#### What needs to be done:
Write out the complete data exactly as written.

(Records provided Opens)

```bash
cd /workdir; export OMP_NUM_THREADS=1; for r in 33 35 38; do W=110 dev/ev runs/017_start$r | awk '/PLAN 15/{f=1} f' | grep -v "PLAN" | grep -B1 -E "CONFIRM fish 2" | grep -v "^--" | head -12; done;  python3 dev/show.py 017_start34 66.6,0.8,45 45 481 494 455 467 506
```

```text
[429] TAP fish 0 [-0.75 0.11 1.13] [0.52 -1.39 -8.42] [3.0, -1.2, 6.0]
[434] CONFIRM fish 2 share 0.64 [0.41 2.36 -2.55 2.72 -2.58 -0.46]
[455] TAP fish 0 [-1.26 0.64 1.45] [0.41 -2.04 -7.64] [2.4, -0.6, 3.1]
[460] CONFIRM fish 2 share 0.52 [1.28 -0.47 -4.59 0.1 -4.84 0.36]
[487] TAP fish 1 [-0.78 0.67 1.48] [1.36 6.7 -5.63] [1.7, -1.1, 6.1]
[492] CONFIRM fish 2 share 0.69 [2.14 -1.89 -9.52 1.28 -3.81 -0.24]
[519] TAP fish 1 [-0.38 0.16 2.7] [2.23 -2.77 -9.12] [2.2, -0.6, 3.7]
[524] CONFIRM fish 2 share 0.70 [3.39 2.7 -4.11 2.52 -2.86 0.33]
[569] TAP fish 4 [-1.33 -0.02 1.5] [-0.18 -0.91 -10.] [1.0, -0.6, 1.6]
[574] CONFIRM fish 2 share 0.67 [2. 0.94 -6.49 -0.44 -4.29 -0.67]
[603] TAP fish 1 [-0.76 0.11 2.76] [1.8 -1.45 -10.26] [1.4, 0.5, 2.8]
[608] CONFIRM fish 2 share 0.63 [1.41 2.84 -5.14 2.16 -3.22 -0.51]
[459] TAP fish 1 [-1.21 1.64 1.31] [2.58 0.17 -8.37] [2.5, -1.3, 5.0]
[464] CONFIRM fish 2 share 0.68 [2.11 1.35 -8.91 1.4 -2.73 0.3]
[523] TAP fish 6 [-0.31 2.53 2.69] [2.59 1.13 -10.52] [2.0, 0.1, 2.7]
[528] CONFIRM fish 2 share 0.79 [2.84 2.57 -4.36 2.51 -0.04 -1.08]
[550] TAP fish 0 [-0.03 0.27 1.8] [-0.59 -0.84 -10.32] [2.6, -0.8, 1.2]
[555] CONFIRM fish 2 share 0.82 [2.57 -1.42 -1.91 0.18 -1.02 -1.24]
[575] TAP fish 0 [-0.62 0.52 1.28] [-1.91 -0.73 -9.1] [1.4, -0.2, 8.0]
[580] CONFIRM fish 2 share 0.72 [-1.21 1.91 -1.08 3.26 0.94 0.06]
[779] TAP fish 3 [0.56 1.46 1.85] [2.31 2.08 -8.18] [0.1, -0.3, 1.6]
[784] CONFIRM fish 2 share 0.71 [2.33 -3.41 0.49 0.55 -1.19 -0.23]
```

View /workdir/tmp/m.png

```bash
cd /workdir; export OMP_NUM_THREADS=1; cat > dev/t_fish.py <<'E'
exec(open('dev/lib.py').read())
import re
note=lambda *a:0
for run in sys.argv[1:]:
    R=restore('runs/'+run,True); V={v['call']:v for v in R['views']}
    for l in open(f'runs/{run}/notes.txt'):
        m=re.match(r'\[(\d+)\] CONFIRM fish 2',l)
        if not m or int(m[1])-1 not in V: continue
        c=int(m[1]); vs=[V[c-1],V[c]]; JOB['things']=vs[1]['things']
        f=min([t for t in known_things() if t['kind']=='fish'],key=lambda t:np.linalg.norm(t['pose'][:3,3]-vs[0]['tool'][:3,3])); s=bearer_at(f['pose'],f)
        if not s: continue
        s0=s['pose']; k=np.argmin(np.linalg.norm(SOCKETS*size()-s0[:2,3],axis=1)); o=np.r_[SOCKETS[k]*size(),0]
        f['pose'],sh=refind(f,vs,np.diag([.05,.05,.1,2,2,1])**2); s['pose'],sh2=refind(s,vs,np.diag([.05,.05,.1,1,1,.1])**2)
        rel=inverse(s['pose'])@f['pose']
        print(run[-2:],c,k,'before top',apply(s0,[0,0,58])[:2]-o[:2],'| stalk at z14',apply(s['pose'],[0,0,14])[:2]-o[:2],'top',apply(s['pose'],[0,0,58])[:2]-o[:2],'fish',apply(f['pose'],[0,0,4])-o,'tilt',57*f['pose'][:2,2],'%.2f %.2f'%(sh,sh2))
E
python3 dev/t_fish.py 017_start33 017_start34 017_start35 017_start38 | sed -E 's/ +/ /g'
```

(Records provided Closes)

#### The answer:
```bash
cd /workdir; export OMP_NUM_THREADS=1; for r in 33 35 38; do W=110 dev/ev runs/017_start$r | awk '/PLAN 15/{f=1} f' | grep -v "PLAN" | grep -B1 -E "CONFIRM fish 2" | grep -v "^--" | head -12; done;  python3 dev/show.py 017_start34 66.6,0.8,45 45 481 494 455 467 506
```

```text
[429] TAP fish 0 [-0.75 0.11 1.13] [0.52 -1.39 -8.42] [3.0, -1.2, 6.0]
[434] CONFIRM fish 2 share 0.64 [0.41 2.36 -2.55 2.72 -2.58 -0.46]
[455] TAP fish 0 [-1.26 0.64 1.45] [0.41 -2.04 -7.64] [2.4, -0.6, 3.1]
[460] CONFIRM fish 2 share 0.52 [1.28 -0.47 -4.59 0.1 -4.84 0.36]
[487] TAP fish 1 [-0.78 0.67 1.48] [1.36 6.7 -5.63] [1.7, -1.1, 6.1]
[492] CONFIRM fish 2 share 0.69 [2.14 -1.89 -9.52 1.28 -3.81 -0.24]
[519] TAP fish 1 [-0.38 0.16 2.7] [2.23 -2.77 -9.12] [2.2, -0.6, 3.7]
[524] CONFIRM fish 2 share 0.70 [3.39 2.7 -4.11 2.52 -2.86 0.33]
[569] TAP fish 4 [-1.33 -0.02 1.5] [-0.18 -0.91 -10.] [1.0, -0.6, 1.6]
[574] CONFIRM fish 2 share 0.67 [2. 0.94 -6.49 -0.44 -4.29 -0.67]
[603] TAP fish 1 [-0.76 0.11 2.76] [1.8 -1.45 -10.26] [1.4, 0.5, 2.8]
[608] CONFIRM fish 2 share 0.63 [1.41 2.84 -5.14 2.16 -3.22 -0.51]
[459] TAP fish 1 [-1.21 1.64 1.31] [2.58 0.17 -8.37] [2.5, -1.3, 5.0]
[464] CONFIRM fish 2 share 0.68 [2.11 1.35 -8.91 1.4 -2.73 0.3]
[523] TAP fish 6 [-0.31 2.53 2.69] [2.59 1.13 -10.52] [2.0, 0.1, 2.7]
[528] CONFIRM fish 2 share 0.79 [2.84 2.57 -4.36 2.51 -0.04 -1.08]
[550] TAP fish 0 [-0.03 0.27 1.8] [-0.59 -0.84 -10.32] [2.6, -0.8, 1.2]
[555] CONFIRM fish 2 share 0.82 [2.57 -1.42 -1.91 0.18 -1.02 -1.24]
[575] TAP fish 0 [-0.62 0.52 1.28] [-1.91 -0.73 -9.1] [1.4, -0.2, 8.0]
[580] CONFIRM fish 2 share 0.72 [-1.21 1.91 -1.08 3.26 0.94 0.06]
[779] TAP fish 3 [0.56 1.46 1.85] [2.31 2.08 -8.18] [0.1, -0.3, 1.6]
[784] CONFIRM fish 2 share 0.71 [2.33 -3.41 0.49 0.55 -1.19 -0.23]
```

View /workdir/tmp/m.png

```bash
cd /workdir; export OMP_NUM_THREADS=1; cat > dev/t_fish.py <<'E'
exec(open('dev/lib.py').read())
import re
note=lambda *a:0
for run in sys.argv[1:]:
    R=restore('runs/'+run,True); V={v['call']:v for v in R['views']}
    for l in open(f'runs/{run}/notes.txt'):
        m=re.match(r'\[(\d+)\] CONFIRM fish 2',l)
        if not m or int(m[1])-1 not in V: continue
        c=int(m[1]); vs=[V[c-1],V[c]]; JOB['things']=vs[1]['things']
        f=min([t for t in known_things() if t['kind']=='fish'],key=lambda t:np.linalg.norm(t['pose'][:3,3]-vs[0]['tool'][:3,3])); s=bearer_at(f['pose'],f)
        if not s: continue
        s0=s['pose']; k=np.argmin(np.linalg.norm(SOCKETS*size()-s0[:2,3],axis=1)); o=np.r_[SOCKETS[k]*size(),0]
        f['pose'],sh=refind(f,vs,np.diag([.05,.05,.1,2,2,1])**2); s['pose'],sh2=refind(s,vs,np.diag([.05,.05,.1,1,1,.1])**2)
        rel=inverse(s['pose'])@f['pose']
        print(run[-2:],c,k,'before top',apply(s0,[0,0,58])[:2]-o[:2],'| stalk at z14',apply(s['pose'],[0,0,14])[:2]-o[:2],'top',apply(s['pose'],[0,0,58])[:2]-o[:2],'fish',apply(f['pose'],[0,0,4])-o,'tilt',57*f['pose'][:2,2],'%.2f %.2f'%(sh,sh2))
E
python3 dev/t_fish.py 017_start33 017_start34 017_start35 017_start38 | sed -E 's/ +/ /g'
```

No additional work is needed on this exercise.